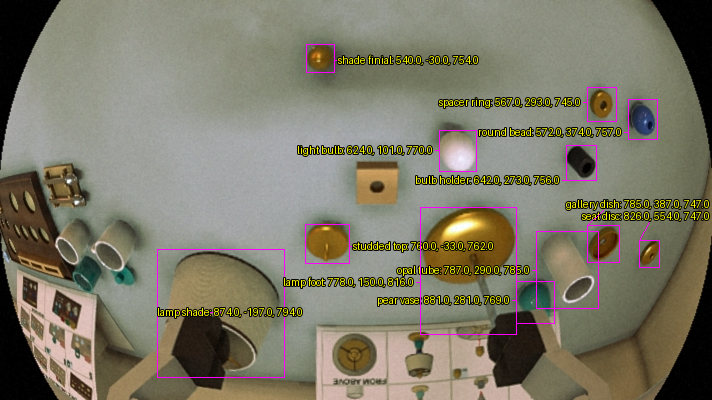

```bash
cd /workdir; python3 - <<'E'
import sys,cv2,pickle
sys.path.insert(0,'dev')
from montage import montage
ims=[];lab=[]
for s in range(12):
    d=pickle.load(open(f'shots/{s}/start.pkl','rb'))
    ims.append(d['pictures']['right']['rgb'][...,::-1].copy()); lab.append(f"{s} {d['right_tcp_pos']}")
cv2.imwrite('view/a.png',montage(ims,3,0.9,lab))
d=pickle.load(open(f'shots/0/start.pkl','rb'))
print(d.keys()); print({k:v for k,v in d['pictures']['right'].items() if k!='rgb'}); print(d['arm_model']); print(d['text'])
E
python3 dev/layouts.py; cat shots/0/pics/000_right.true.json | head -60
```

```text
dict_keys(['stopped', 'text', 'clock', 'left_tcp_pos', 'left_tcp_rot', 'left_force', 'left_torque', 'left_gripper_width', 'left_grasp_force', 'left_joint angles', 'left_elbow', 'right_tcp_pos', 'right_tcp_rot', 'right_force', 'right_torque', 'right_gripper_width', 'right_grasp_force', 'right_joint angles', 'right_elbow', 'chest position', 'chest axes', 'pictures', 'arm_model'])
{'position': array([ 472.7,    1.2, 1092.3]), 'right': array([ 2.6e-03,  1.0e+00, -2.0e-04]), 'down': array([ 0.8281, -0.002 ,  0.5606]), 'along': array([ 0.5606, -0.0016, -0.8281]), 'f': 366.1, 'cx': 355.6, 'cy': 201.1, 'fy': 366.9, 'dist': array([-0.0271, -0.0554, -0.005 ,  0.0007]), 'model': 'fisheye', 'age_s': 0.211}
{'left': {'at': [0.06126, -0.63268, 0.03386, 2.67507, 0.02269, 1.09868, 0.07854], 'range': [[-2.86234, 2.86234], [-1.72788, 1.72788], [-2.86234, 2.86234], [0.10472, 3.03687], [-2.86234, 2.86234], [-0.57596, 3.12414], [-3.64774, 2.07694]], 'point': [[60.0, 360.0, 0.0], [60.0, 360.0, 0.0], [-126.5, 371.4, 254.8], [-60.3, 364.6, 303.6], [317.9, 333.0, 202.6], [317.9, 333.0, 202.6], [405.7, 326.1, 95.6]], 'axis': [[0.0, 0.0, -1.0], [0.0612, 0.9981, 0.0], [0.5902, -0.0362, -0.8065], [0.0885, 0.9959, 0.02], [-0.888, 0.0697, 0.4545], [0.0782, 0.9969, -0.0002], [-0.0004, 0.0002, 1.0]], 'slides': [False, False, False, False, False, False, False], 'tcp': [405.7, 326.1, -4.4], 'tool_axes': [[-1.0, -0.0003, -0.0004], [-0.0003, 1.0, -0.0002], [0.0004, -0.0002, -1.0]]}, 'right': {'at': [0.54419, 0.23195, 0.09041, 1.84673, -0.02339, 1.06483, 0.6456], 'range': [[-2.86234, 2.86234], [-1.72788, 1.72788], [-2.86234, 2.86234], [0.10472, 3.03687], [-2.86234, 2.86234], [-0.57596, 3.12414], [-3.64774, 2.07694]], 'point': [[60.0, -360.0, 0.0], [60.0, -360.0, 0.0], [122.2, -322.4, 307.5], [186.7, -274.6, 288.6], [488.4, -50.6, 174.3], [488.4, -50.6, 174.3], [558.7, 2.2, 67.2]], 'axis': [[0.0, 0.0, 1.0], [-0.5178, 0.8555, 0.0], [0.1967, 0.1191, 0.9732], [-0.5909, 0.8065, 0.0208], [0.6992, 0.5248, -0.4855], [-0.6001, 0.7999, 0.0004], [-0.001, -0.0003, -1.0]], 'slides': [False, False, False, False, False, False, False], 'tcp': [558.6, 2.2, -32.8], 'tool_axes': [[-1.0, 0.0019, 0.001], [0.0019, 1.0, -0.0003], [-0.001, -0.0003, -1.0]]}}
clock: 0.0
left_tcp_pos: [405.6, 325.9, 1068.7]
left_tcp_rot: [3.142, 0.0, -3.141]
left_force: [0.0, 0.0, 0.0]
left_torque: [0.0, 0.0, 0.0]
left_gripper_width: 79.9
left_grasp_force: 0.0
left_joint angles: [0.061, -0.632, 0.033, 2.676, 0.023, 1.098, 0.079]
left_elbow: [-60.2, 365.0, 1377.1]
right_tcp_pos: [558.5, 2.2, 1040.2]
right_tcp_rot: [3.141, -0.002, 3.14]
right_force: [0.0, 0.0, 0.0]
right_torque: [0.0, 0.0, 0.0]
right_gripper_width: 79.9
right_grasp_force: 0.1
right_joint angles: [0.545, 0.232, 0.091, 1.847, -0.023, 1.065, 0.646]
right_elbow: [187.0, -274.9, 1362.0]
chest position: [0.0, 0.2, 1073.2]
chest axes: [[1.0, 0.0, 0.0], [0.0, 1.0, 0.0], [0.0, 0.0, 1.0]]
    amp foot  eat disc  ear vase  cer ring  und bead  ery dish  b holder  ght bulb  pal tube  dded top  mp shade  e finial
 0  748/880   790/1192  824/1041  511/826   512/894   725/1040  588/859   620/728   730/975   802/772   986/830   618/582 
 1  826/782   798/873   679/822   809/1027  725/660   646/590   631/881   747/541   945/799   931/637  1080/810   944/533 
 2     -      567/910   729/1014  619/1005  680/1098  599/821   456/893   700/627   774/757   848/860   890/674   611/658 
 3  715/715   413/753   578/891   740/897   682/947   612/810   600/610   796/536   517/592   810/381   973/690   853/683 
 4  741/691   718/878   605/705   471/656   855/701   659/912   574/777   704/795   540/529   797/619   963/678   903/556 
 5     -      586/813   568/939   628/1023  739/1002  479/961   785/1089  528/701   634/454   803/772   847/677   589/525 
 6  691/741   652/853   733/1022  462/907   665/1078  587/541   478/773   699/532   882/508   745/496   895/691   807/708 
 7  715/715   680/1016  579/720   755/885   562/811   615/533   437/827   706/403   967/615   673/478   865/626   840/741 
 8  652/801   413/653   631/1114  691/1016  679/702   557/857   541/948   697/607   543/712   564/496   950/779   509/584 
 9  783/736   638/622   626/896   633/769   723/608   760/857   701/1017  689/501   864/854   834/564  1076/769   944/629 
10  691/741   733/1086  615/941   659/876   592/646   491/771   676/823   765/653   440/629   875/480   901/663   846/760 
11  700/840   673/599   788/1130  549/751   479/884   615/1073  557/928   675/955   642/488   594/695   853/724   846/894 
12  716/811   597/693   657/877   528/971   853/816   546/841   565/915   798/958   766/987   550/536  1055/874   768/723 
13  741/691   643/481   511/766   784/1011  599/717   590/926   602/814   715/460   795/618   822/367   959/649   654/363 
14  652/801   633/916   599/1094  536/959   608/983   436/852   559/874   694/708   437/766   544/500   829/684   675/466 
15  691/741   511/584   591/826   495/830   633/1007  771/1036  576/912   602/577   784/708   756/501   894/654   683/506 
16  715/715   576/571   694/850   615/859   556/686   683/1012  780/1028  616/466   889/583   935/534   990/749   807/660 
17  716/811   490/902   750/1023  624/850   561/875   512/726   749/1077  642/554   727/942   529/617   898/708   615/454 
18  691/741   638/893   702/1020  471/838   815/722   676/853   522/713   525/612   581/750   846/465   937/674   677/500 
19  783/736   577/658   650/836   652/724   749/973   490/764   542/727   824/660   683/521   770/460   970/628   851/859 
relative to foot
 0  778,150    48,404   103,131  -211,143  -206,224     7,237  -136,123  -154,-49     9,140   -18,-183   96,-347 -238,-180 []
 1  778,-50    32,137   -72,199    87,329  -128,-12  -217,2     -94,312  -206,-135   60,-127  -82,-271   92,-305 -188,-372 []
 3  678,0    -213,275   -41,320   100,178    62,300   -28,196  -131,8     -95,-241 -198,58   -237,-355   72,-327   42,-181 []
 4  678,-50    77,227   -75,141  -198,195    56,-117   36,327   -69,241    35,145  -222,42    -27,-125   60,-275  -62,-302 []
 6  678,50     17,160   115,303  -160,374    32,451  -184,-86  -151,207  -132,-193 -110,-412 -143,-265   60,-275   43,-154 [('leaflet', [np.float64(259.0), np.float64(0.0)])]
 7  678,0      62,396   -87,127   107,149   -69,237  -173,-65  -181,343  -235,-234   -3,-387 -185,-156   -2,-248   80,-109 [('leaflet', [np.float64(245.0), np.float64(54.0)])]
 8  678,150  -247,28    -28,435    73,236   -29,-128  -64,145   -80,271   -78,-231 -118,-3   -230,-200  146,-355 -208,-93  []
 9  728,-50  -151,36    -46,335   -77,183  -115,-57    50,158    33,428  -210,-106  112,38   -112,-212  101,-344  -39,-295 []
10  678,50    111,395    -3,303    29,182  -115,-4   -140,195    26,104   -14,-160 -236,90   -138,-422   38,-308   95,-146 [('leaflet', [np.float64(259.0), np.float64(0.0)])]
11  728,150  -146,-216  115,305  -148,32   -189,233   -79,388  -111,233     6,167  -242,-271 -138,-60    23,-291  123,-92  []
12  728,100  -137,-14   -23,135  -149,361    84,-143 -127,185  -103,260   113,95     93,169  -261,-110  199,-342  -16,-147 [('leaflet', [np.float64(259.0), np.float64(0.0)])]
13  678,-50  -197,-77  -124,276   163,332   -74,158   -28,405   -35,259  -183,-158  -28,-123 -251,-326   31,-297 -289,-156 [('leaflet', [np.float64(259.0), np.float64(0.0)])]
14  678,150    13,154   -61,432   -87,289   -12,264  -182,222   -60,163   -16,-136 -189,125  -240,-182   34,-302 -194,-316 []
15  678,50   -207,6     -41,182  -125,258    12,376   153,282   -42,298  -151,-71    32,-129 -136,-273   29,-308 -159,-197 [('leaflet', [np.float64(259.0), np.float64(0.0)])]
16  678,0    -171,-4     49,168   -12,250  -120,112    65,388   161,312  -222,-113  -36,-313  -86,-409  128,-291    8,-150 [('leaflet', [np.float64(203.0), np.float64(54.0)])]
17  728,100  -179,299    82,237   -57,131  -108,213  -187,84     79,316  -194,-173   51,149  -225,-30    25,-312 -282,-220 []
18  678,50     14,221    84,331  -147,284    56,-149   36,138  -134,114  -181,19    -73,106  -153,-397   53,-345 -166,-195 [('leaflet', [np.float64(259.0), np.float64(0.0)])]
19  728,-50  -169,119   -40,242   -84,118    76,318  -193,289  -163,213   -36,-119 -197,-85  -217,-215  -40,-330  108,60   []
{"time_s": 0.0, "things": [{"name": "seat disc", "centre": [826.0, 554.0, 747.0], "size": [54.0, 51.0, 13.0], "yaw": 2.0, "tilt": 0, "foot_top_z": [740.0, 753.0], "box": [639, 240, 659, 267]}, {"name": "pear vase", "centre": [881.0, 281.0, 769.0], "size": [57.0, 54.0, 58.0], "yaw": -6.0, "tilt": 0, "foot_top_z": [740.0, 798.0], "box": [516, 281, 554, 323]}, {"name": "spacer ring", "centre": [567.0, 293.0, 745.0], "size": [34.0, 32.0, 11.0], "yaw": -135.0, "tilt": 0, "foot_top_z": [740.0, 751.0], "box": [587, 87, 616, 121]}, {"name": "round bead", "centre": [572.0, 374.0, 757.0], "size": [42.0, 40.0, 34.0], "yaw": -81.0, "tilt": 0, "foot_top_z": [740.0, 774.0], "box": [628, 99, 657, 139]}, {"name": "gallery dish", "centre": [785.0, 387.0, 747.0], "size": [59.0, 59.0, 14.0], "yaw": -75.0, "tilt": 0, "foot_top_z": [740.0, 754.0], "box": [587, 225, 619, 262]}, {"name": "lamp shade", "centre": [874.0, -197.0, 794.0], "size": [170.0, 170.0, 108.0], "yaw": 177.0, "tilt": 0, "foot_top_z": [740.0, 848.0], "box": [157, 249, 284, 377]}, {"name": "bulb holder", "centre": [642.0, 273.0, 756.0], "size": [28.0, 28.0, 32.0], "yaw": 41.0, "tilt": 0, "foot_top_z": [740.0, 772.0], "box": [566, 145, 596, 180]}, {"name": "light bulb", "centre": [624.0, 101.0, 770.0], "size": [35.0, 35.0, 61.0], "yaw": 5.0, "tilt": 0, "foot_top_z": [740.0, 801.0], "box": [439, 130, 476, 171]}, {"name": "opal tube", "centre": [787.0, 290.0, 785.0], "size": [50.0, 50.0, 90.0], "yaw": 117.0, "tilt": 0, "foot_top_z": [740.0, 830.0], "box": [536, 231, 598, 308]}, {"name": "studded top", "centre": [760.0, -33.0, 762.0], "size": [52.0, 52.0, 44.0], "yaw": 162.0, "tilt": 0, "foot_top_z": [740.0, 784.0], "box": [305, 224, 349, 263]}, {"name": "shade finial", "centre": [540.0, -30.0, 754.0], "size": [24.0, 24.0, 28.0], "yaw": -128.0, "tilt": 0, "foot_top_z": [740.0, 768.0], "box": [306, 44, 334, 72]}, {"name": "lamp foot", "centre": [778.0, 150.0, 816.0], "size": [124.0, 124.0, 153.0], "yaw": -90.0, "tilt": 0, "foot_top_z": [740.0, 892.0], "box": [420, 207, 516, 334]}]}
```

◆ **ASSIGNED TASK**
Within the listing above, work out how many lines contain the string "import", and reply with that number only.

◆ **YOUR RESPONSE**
2